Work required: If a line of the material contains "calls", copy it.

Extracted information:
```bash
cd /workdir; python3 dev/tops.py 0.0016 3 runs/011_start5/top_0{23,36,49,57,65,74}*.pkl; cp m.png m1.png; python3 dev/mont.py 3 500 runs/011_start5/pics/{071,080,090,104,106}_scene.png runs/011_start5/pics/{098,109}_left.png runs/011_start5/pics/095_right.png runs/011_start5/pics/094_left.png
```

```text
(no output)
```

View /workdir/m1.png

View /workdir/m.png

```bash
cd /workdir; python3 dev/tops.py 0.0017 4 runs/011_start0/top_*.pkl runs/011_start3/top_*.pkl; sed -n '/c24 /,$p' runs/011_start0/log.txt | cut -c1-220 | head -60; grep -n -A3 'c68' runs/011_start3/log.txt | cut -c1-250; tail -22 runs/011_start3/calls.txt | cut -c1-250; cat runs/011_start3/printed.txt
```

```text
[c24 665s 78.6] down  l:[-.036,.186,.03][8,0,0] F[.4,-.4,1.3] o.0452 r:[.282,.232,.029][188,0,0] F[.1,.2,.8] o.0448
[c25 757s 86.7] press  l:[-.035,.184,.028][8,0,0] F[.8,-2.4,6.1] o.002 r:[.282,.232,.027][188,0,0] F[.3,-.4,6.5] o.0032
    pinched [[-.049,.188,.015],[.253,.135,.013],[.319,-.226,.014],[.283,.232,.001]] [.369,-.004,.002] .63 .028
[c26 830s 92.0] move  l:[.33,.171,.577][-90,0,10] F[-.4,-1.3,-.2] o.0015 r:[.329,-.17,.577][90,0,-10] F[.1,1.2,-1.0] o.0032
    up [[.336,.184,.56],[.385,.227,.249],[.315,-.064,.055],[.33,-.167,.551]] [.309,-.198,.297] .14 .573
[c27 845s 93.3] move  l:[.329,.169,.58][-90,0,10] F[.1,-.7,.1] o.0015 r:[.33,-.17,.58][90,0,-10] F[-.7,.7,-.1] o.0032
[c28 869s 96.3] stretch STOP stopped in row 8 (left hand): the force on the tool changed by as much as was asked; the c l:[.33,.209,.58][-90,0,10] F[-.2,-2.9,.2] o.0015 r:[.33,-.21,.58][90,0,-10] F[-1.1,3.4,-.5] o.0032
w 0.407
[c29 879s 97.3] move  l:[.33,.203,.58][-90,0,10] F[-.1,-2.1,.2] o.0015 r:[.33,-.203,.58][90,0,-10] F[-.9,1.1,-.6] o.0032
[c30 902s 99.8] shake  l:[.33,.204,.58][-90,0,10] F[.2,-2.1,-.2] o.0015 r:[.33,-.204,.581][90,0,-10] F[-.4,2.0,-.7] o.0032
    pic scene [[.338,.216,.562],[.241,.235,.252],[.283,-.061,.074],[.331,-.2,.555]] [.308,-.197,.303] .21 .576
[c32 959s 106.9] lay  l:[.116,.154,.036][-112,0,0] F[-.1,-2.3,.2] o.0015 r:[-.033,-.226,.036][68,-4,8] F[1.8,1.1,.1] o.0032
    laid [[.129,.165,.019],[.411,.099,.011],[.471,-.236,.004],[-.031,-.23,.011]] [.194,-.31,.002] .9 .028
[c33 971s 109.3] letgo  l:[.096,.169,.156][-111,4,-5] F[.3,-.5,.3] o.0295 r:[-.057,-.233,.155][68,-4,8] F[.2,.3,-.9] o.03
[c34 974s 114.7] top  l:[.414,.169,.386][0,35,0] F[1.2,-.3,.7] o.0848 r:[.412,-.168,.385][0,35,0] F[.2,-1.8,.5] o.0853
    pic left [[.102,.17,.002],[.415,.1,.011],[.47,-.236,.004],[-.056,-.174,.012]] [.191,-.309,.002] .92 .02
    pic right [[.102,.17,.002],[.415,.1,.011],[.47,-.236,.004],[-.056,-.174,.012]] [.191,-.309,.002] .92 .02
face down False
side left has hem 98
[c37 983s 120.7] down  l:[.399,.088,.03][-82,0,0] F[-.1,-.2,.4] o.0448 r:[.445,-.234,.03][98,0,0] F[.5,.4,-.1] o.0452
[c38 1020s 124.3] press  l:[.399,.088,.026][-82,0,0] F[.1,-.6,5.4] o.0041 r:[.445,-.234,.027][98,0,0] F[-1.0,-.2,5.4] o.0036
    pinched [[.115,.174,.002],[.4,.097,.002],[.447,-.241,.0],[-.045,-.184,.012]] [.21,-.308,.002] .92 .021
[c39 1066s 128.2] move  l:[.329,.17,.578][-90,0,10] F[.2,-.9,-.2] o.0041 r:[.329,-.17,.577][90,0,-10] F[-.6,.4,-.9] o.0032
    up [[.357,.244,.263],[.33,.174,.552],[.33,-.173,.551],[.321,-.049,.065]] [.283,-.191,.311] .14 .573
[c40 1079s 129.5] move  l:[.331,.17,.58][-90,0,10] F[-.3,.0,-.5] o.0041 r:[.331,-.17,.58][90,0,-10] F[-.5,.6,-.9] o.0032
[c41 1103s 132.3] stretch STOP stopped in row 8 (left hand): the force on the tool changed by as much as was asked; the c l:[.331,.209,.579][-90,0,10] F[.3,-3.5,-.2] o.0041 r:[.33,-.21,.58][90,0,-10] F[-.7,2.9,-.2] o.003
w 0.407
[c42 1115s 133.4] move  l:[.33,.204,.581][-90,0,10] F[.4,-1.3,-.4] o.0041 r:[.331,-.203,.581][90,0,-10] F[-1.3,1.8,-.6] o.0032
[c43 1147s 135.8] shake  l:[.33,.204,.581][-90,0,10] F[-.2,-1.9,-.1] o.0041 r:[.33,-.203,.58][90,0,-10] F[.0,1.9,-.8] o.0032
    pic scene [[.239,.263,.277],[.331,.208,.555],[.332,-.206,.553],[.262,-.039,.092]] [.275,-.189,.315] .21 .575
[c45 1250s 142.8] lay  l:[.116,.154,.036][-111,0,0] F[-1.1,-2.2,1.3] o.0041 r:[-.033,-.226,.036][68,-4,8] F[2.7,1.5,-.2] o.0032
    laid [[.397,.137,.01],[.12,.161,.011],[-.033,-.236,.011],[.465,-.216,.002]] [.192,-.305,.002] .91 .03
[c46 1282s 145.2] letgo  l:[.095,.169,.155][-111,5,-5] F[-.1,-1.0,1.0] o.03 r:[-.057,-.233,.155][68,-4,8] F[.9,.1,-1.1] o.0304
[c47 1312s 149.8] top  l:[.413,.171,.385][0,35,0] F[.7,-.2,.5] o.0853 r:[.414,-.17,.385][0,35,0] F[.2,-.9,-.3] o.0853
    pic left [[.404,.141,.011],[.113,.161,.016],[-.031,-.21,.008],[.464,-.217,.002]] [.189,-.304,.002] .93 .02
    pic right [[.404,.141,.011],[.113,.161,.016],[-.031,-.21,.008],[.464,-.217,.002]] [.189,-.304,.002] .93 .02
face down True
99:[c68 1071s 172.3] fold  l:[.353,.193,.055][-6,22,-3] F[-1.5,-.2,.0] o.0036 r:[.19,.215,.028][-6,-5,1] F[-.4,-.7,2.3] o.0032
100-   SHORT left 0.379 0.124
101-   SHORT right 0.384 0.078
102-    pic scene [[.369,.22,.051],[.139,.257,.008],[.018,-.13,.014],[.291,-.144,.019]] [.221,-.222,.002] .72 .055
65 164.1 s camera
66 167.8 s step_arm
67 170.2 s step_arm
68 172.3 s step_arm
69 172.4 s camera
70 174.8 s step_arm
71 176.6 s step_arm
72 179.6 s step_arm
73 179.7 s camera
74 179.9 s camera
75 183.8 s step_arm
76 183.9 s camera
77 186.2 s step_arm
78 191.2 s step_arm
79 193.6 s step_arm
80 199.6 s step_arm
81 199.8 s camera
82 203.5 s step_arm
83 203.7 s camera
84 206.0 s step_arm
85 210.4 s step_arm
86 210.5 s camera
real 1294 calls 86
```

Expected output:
cd /workdir; python3 dev/tops.py 0.0017 4 runs/011_start0/top_*.pkl runs/011_start3/top_*.pkl; sed -n '/c24 /,$p' runs/011_start0/log.txt | cut -c1-220 | head -60; grep -n -A3 'c68' runs/011_start3/log.txt | cut -c1-250; tail -22 runs/011_start3/calls.txt | cut -c1-250; cat runs/011_start3/printed.txt
real 1294 calls 86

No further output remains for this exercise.